なお今回の決算会見においては、ここ最近のドコモを取り巻く大きな動きに関して、いくつかの質問が挙がった。1つは、「MONO」「M」などの製造で協力を深めていたZTEの動向で、米商務省が米国企業に対し、ZTEへの製品輸出を禁じたことから、同社も少なからず影響を受けることとなる。
吉澤氏はZTEが製造した既存の端末について、修理用の在庫も相当数確保していることから「調達済みの端末は販売を続ける」と話す。ただし、米商務省の影響はAndroidにもおよぶ可能性があり、今後のOSアップデートに関しては懸念もあることから、ZTEに確認した上で対応を検討するとした。また新機種の開発に関しては、「部材がないと物が作れない」(吉澤氏)ことから、現在のところ停止しているとのことだ。

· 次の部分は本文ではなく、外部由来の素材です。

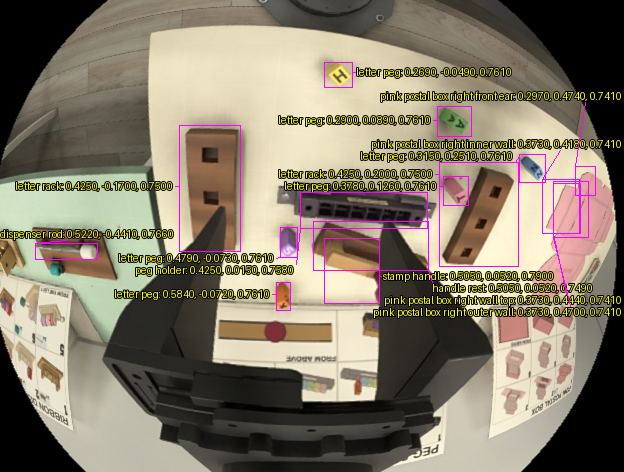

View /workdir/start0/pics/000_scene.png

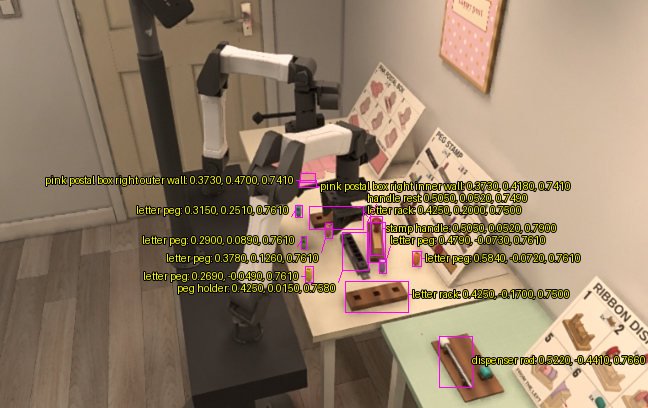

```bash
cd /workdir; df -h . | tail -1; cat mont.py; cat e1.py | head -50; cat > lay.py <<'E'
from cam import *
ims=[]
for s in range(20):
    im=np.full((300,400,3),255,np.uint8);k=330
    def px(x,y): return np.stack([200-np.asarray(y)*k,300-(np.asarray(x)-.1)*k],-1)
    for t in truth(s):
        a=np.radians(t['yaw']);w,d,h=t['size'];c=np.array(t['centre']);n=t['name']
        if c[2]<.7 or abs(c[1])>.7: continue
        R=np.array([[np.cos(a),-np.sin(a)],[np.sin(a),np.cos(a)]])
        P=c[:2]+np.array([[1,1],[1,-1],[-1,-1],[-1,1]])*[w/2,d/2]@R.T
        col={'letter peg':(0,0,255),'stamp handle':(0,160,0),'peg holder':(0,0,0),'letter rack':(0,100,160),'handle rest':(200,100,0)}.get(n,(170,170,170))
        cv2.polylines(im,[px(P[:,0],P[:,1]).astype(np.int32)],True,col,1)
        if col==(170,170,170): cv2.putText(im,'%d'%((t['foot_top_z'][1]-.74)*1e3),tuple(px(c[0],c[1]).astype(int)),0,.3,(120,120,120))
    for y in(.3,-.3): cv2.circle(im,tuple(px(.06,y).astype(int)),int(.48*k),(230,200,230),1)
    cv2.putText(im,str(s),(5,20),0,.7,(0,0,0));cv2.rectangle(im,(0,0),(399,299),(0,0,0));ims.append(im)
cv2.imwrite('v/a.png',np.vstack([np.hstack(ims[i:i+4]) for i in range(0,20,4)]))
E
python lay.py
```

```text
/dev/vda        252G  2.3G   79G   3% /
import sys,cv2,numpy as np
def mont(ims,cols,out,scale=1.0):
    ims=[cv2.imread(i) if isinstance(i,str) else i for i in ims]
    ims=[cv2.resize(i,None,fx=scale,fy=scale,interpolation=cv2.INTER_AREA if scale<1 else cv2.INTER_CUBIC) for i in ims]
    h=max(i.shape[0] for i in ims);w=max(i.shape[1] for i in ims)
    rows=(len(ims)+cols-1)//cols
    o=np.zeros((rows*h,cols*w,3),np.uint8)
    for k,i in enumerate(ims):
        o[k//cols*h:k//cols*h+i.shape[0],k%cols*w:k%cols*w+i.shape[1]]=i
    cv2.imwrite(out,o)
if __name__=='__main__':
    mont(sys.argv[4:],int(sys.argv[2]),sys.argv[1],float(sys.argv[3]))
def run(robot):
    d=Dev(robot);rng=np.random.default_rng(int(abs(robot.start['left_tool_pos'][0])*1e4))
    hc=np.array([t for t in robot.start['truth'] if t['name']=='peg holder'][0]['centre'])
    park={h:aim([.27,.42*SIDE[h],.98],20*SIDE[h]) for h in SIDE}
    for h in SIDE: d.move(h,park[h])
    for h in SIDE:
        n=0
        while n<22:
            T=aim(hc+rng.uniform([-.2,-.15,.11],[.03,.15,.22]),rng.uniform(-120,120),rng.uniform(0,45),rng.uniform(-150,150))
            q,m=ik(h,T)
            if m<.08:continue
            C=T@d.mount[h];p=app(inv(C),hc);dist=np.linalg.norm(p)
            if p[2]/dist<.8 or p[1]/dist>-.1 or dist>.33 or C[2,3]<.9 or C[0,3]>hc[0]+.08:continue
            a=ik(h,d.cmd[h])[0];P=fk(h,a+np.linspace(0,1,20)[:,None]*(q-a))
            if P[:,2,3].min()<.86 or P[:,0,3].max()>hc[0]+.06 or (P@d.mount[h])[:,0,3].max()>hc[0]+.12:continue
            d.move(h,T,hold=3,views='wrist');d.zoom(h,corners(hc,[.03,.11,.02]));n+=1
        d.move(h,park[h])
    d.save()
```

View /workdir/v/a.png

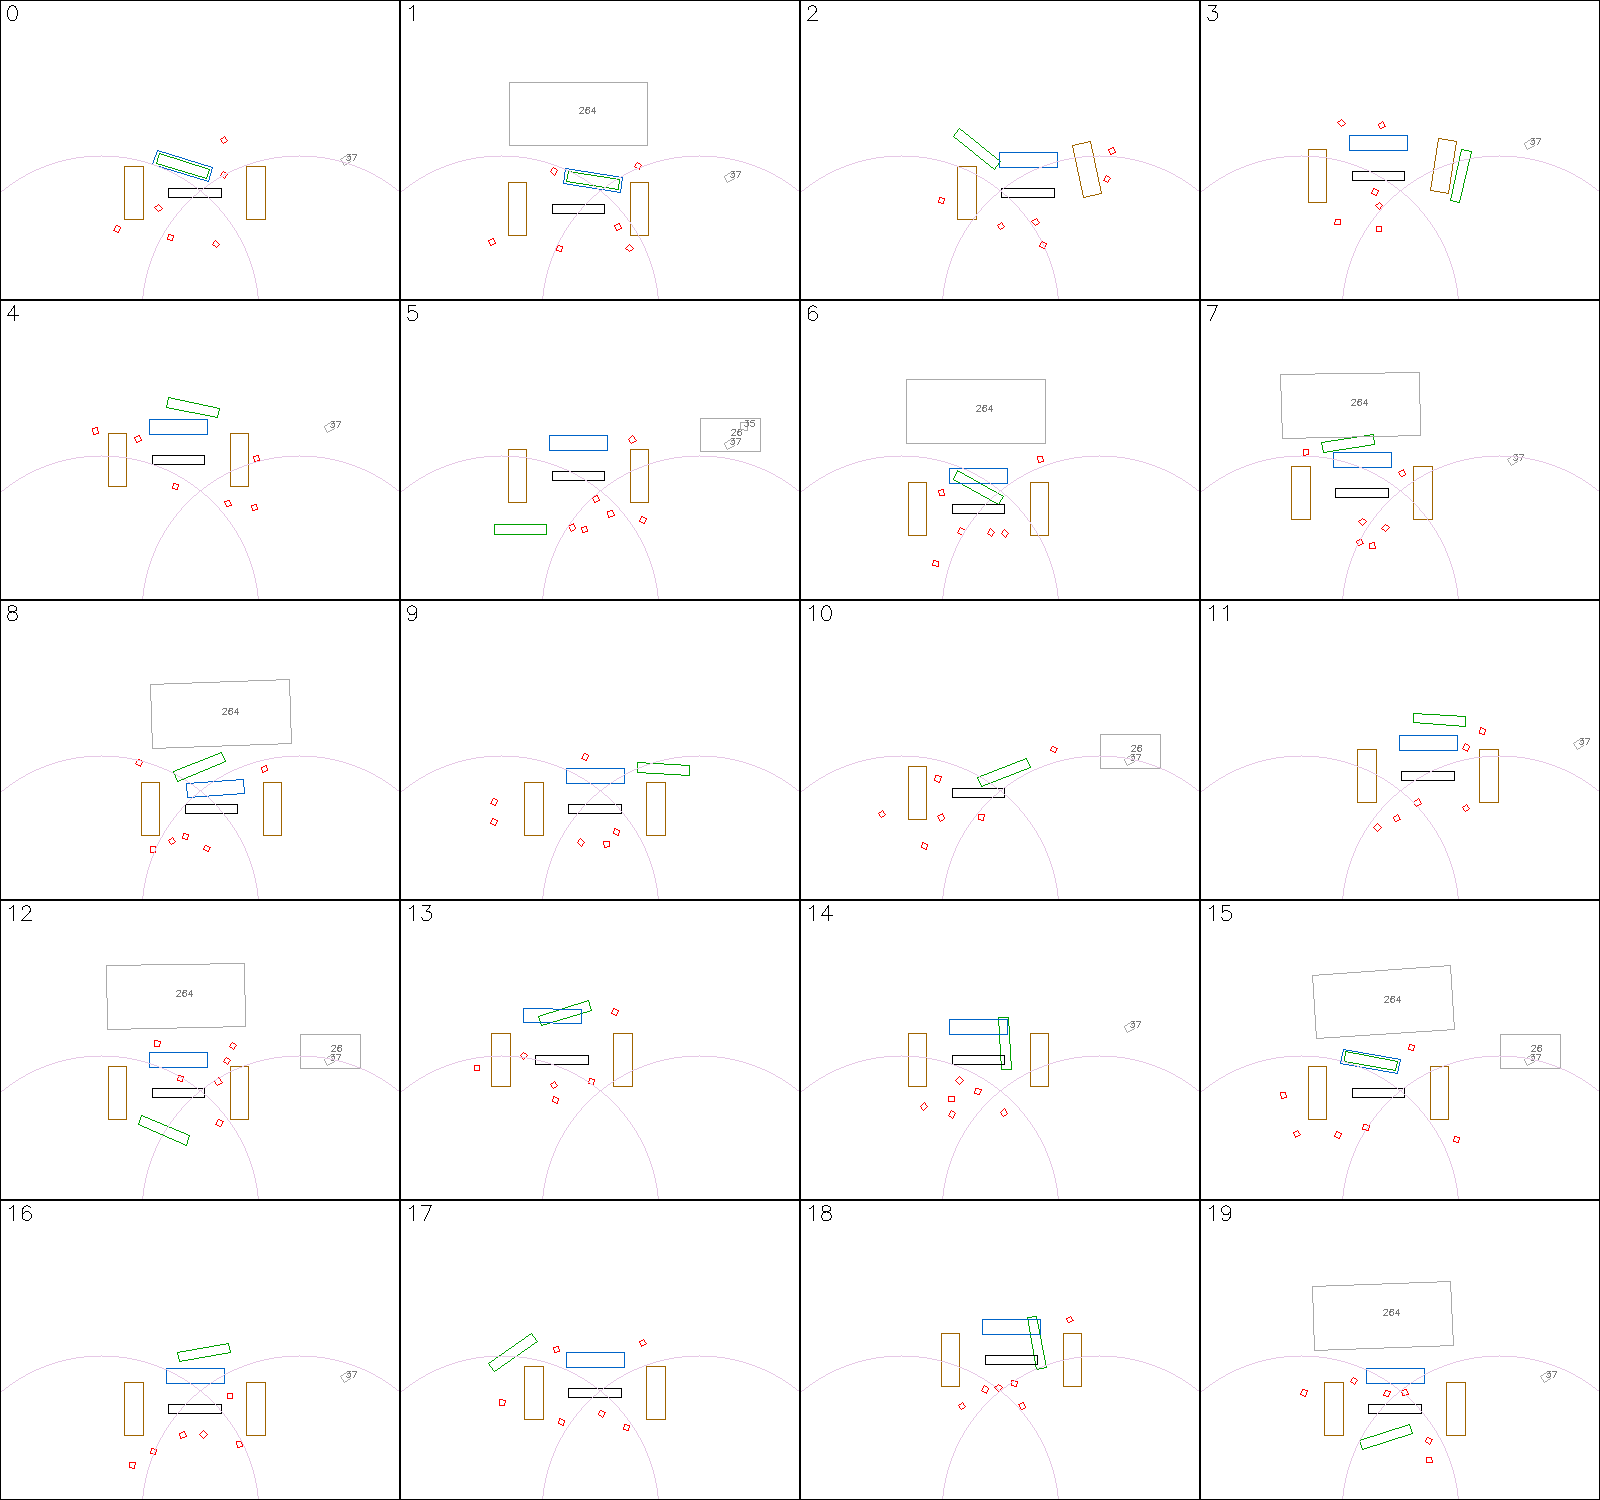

そしてもう1つは、海賊版サイトのブロッキングについて。ドコモをはじめとしたNTTグループは4月23日、政府が緊急対策として、漫画の海賊版サイトのブロッキングを民間企業に自主対応するよう促したことを受け、対象となるサイトのブロッキングを実施すると発表し、大きな波紋を呼んでいる。
今回の措置について吉澤氏は、「我々も『dアニメ』などを展開している。(海賊版サイトが)ネットビジネス、コンテンツの発展を阻害していることは誰もが認めているし、それを見過ごすわけにはいかない」と話した。対応を決めたのは「政府による決定が出てから」とのことで、現在対応に向けた準備を進めているという。
またブロッキングの対象となったサイトは一部閉鎖している所もあれば、名前を変えて復活しているケースもあり、ブロッキング自体の効果を疑問視する声もある。これに対し吉澤氏は、「閉鎖していても復活するかもしれない。次にどうアクションを起こすか分からないだけに、ブロッキングしていくという考えを変えることはない」と、あくまで強気の姿勢を見せた。
一方で、ブロッキングに関しては通信の秘密を侵害するとの声も多く、ドコモは訴訟のリスクも負うこととなる。この点について吉澤氏は「著作権侵害と通信の秘密のせめぎ合いについて結論が出ているわけではない」としながらも、速やかな対応が必要であると自主的に判断し、今回の措置に至ったと説明した。